The genetic architecture of cervical length is shared with spontaneous preterm birth risk.

Abstract

Background: Sonographic cervical length is a powerful predictor of maternal risk for spontaneous preterm birth (sPTB). Twin and family studies have established a maternal genetic heritability for sPTB ranging from 13 to 20%, however, there is no corresponding estimate for the heritability of mid-trimester cervical length, or an understanding of how genetic factors contribute to cervical changes across pregnancy.

Methods: This study was based on a prospective longitudinal cohort of (N = 5,160) Black/African American women who underwent serial sonographic examination of the uterine cervix during pregnancy and were genotyped via next-generation low-pass whole genome sequencing.

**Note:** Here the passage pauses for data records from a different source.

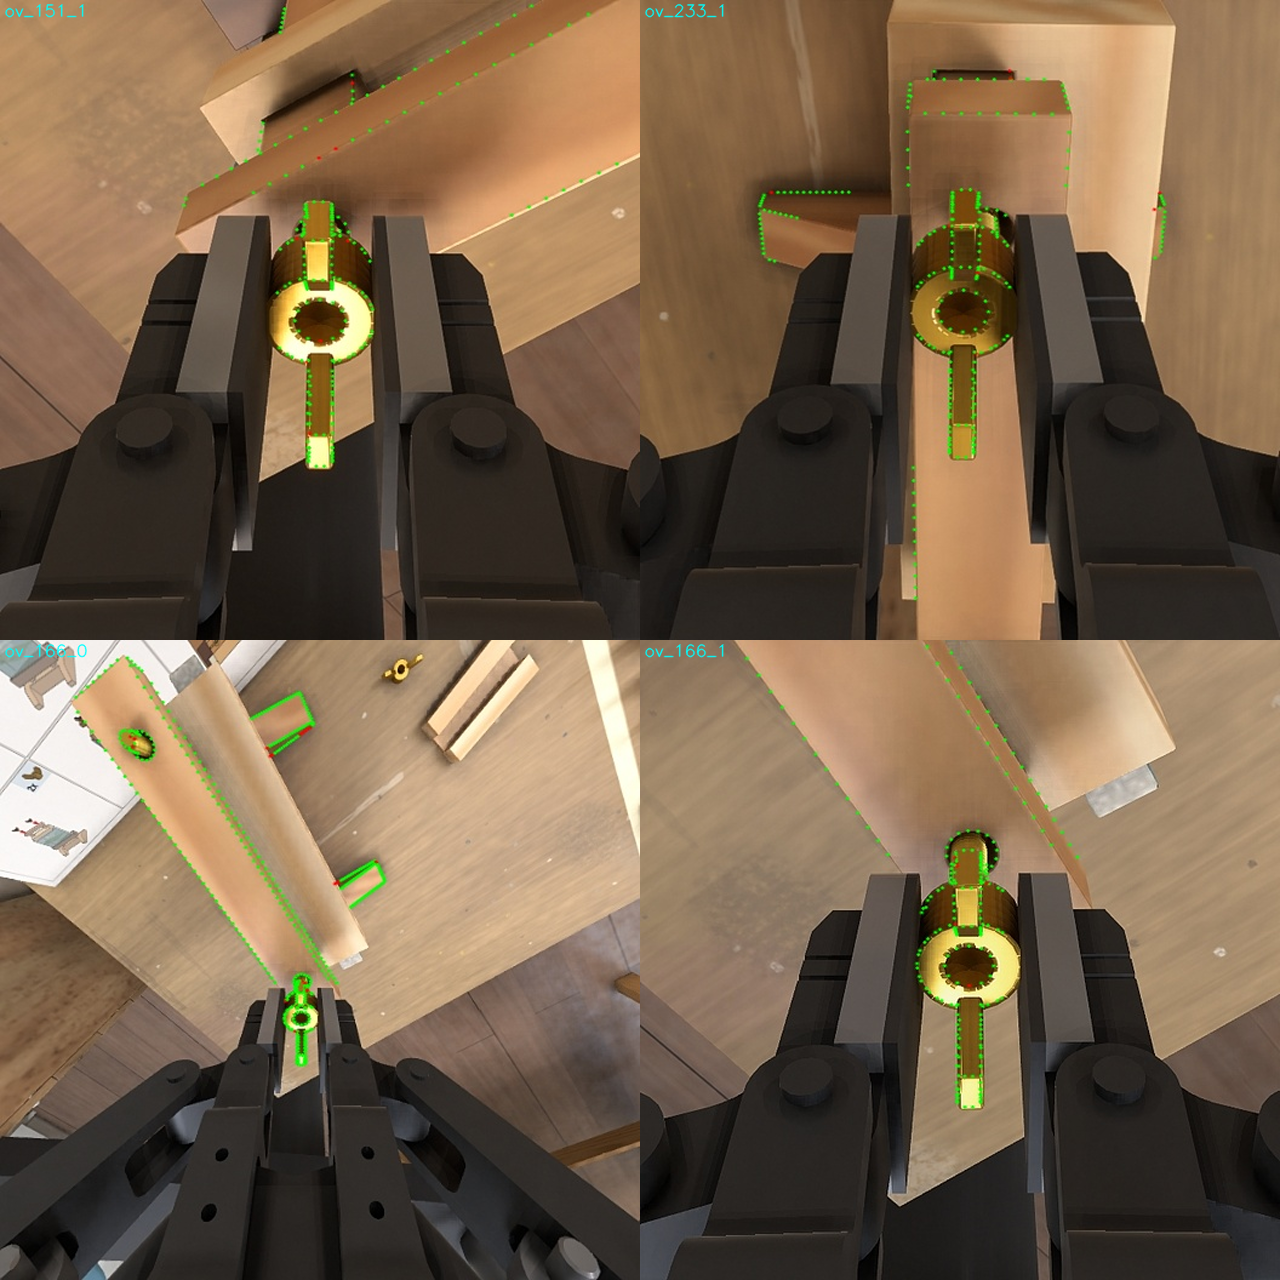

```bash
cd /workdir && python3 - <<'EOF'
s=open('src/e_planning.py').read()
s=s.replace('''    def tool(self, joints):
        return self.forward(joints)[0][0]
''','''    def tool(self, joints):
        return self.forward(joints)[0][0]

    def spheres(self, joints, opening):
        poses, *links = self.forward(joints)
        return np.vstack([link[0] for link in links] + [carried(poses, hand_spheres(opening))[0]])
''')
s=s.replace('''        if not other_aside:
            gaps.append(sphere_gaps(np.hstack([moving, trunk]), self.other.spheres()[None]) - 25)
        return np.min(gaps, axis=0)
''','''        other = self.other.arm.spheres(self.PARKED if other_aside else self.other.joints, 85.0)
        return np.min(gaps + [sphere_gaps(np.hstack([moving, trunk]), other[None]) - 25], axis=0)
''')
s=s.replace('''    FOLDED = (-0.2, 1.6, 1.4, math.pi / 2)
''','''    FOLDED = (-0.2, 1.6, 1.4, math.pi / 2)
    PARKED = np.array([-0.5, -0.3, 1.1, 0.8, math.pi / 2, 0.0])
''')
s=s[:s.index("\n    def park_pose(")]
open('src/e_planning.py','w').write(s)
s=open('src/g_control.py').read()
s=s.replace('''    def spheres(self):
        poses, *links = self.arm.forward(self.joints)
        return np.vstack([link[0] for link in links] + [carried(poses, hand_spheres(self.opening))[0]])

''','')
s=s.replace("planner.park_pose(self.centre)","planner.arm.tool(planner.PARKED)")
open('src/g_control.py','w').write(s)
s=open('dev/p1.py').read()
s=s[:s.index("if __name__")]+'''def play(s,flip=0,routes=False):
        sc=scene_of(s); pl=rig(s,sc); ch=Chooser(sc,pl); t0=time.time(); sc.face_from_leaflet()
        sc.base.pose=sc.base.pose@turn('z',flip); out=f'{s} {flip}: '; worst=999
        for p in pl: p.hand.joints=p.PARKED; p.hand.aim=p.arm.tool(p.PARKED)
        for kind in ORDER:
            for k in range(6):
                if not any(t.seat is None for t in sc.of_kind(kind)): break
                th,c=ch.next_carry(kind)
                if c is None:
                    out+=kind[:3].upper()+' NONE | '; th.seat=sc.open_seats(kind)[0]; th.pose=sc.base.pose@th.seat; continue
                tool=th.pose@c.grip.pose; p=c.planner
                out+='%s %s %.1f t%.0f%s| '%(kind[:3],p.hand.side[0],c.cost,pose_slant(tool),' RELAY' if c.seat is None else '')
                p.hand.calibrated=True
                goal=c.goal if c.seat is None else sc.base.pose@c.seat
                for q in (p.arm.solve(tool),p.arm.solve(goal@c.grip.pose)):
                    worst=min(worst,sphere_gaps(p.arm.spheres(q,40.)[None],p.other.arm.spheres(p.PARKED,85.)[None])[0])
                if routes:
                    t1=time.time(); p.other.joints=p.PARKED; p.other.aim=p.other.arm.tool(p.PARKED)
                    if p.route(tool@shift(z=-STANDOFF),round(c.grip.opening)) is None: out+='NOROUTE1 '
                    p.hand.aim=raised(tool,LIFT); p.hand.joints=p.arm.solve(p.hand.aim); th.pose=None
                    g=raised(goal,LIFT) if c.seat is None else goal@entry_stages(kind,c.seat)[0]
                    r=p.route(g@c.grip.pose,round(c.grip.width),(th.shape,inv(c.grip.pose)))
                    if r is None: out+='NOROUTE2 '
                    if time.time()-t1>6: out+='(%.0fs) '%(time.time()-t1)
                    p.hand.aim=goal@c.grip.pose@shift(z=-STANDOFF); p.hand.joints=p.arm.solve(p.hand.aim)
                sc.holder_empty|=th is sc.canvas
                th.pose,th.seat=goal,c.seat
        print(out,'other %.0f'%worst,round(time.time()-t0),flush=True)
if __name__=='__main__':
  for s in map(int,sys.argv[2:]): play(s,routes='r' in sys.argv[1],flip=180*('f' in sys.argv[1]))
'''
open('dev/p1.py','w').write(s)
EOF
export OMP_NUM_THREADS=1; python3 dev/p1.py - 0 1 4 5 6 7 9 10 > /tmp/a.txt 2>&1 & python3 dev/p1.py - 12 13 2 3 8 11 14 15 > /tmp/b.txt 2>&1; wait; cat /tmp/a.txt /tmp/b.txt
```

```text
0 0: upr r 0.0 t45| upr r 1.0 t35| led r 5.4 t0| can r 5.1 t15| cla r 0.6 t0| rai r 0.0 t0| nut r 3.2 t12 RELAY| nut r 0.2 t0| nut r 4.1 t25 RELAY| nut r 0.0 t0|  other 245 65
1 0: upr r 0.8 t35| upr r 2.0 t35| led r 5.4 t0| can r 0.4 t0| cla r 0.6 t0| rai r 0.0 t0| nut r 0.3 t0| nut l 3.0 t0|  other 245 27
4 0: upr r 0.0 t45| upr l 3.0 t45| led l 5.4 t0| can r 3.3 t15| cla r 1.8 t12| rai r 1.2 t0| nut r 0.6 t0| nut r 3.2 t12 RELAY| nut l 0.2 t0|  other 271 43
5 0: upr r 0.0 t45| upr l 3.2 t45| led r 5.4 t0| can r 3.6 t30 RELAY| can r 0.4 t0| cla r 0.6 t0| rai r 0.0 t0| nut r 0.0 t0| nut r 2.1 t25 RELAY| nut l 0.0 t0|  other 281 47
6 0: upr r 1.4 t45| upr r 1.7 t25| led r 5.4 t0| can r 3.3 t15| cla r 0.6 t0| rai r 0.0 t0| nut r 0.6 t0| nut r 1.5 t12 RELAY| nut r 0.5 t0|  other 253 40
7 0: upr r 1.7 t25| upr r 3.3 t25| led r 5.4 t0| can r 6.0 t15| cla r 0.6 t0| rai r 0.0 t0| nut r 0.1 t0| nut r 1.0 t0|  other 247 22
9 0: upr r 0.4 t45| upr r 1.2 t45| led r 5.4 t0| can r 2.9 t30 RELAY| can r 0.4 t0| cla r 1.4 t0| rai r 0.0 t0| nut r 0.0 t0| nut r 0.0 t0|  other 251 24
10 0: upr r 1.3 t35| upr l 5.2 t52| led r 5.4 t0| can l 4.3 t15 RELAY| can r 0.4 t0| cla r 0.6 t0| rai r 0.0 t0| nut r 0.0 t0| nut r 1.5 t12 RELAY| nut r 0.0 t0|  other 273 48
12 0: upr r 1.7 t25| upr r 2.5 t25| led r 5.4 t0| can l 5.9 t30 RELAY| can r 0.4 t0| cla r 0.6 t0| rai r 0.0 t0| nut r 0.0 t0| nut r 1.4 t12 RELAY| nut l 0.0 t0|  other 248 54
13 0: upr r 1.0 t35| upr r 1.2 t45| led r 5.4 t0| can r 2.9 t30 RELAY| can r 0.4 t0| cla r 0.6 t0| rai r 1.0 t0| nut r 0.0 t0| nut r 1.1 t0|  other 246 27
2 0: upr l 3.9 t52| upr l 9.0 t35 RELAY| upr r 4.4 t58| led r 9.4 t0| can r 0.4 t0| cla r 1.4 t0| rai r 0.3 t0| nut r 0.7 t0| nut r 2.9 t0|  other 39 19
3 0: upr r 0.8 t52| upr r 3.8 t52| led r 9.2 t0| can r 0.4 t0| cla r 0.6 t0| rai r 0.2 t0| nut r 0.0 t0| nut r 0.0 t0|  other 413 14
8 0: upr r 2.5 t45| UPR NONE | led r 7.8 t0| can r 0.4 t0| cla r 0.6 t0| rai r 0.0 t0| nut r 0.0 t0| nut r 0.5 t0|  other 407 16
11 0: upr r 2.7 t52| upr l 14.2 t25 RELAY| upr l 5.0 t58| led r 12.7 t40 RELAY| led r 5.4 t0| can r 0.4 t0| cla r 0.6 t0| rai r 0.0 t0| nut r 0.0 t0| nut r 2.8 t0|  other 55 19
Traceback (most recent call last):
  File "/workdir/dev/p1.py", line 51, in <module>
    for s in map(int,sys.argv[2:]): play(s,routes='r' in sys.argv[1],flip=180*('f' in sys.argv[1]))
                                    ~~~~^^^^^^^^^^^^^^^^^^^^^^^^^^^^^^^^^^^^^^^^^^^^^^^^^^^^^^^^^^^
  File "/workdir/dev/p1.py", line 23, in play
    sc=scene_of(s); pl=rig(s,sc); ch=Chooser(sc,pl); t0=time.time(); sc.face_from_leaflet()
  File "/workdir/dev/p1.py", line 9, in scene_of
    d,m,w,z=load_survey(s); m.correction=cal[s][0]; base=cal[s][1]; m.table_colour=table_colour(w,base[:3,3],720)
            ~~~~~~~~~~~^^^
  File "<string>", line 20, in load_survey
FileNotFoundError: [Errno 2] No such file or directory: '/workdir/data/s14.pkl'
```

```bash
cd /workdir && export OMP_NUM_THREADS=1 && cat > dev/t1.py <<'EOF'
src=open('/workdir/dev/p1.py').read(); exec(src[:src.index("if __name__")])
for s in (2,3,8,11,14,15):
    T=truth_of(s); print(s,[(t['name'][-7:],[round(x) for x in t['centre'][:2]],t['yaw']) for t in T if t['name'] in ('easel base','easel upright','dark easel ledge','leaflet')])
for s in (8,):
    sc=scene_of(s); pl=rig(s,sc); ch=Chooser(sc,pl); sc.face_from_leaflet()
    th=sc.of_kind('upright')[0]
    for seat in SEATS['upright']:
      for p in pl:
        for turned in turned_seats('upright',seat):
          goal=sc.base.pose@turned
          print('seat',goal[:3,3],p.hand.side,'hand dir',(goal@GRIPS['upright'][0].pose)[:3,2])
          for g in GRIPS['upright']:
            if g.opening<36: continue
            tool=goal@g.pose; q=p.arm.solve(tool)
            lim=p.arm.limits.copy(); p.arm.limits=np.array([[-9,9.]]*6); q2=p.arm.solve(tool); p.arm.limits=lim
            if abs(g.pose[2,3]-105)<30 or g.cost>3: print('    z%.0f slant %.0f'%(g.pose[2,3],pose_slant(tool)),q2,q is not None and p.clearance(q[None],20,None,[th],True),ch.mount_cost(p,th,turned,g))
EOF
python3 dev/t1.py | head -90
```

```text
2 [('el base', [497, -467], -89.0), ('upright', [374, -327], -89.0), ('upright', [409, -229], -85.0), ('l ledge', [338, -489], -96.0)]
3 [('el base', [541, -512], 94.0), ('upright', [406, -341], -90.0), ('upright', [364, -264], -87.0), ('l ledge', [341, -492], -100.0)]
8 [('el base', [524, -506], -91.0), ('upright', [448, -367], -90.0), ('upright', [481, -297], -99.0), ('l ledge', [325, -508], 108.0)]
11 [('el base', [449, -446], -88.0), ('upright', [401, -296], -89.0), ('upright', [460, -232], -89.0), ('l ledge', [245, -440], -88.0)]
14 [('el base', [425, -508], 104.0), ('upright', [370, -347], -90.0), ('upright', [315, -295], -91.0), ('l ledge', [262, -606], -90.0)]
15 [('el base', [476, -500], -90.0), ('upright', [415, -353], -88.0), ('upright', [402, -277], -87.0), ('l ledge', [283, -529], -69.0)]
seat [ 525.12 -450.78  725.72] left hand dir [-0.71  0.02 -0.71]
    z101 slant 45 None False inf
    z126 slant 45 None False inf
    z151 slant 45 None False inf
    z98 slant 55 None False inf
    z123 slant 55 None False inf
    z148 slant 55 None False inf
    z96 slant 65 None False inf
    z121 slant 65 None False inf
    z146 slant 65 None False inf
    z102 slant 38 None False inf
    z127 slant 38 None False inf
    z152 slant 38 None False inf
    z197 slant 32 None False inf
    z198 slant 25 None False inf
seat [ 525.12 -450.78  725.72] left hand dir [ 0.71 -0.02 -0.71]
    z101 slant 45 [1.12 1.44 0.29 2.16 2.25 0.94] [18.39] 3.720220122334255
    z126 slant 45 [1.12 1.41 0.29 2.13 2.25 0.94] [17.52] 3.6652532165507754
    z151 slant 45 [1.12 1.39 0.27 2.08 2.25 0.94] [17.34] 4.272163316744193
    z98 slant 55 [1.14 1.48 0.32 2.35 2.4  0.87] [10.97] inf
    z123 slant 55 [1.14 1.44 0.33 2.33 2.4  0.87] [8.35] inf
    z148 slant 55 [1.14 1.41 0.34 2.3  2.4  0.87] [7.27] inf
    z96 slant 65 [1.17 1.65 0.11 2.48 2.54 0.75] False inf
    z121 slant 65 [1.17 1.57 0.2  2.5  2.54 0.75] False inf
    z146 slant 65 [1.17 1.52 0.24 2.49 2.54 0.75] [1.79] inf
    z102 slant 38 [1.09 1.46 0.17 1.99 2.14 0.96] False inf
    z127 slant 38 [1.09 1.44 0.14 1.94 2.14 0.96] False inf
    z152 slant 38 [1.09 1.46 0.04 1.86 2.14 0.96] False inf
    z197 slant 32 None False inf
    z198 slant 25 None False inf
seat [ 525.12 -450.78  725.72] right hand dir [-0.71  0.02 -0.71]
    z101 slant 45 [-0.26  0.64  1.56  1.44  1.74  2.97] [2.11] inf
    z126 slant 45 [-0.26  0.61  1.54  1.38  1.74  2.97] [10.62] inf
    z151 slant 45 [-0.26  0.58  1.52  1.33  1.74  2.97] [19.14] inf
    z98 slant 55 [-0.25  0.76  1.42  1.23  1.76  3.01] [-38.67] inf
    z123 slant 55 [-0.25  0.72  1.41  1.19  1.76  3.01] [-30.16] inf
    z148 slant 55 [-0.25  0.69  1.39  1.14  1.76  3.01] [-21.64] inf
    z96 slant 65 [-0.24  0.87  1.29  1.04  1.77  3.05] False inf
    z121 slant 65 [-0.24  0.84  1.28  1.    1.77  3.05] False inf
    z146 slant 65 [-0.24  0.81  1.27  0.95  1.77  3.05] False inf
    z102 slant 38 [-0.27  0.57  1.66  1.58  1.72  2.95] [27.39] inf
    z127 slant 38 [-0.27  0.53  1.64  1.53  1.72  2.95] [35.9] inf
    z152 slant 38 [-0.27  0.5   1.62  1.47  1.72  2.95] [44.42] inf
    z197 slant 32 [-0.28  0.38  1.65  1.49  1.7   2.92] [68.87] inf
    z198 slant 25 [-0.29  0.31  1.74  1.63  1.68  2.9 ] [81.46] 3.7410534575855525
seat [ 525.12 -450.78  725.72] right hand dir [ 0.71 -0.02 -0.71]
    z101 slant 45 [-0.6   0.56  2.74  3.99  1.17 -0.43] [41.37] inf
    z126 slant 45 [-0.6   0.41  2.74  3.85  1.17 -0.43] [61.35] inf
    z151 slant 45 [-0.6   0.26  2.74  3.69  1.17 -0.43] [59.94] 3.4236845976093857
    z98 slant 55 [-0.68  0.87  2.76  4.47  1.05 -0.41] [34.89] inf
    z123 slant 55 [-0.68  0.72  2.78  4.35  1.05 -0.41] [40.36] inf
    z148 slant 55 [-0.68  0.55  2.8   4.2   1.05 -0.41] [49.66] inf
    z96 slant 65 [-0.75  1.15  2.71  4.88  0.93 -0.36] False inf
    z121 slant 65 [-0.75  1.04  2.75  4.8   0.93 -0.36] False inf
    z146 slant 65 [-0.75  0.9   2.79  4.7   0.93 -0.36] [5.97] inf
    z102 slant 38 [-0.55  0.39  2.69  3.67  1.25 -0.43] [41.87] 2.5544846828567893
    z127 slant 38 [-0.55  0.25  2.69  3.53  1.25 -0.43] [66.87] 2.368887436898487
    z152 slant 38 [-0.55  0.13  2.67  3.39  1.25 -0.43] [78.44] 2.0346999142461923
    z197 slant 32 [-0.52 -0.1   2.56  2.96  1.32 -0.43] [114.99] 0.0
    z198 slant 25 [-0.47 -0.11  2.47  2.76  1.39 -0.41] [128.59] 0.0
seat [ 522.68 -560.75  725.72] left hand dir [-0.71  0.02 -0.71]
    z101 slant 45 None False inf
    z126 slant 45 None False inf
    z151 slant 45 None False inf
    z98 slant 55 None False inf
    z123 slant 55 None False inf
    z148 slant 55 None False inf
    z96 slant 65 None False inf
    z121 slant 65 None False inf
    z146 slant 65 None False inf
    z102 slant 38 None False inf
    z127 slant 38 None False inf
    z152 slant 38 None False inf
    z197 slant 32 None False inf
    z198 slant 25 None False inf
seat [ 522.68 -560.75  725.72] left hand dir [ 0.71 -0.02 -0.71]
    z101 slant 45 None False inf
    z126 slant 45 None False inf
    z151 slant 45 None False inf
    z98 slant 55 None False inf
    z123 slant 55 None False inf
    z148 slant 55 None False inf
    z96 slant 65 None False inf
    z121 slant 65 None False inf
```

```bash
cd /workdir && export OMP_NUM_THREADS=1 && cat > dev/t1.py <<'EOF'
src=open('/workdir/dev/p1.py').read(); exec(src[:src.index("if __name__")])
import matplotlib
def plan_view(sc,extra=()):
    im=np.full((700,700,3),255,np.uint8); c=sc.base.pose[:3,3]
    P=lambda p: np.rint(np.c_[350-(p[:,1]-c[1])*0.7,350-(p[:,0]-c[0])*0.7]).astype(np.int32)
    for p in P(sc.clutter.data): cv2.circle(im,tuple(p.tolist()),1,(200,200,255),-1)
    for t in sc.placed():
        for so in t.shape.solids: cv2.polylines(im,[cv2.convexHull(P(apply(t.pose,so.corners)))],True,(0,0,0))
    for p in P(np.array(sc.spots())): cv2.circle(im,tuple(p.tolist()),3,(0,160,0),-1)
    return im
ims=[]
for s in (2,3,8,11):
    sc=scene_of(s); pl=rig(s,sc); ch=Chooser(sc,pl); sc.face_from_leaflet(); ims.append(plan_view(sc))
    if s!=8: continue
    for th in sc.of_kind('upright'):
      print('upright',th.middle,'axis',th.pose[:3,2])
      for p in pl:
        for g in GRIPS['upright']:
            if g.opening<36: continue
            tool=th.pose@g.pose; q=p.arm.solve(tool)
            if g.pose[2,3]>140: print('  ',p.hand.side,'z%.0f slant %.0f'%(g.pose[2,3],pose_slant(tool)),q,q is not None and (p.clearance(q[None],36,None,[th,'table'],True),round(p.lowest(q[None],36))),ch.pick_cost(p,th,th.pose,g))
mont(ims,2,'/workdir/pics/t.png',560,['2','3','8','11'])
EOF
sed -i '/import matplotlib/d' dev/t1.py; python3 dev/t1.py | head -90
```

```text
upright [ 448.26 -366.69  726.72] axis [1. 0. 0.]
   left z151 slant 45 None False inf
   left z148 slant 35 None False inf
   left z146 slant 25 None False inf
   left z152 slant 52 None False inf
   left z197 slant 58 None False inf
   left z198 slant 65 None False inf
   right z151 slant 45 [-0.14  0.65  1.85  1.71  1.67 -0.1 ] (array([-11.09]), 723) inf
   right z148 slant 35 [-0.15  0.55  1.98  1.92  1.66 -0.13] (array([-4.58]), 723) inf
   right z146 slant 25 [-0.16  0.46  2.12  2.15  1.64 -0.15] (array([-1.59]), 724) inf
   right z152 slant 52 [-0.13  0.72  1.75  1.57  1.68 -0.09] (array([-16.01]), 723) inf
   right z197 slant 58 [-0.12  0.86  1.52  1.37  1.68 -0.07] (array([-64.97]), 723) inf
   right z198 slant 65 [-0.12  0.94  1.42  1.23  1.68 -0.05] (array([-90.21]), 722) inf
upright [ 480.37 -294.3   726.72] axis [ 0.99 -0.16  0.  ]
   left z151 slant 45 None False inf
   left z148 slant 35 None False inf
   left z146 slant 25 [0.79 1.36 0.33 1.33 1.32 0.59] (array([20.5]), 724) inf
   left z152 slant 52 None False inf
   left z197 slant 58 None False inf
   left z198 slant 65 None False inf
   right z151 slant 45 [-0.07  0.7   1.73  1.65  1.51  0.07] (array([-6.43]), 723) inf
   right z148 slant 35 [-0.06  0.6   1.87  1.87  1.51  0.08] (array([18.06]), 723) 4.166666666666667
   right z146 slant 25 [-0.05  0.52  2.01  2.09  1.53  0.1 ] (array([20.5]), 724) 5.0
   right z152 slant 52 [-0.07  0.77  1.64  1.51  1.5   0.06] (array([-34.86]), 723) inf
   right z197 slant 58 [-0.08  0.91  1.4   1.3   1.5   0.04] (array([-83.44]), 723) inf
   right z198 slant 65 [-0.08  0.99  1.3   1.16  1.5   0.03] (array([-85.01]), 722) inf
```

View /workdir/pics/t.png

Results: Bivariate genetic correlations estimated using genome-wide complex trait analysis (GCTA) indicated that a large proportion of the genes influencing cervical change across pregnancy also influenced gestational duration. SNP-level associations were observed near genes involved in the progesterone, estrogen, and insulin signaling pathways.

Conclusions: These results suggest that a large proportion of genetic loci for preterm birth exert their influence through the process of cervical remodeling. Polygenic profiling of maternal genetic liability to cervical shortening could aid in the development of clinical risk assessment tools to identify high-risk women who may benefit from more frequent cervical length screening and earlier interventions to prevent preterm delivery.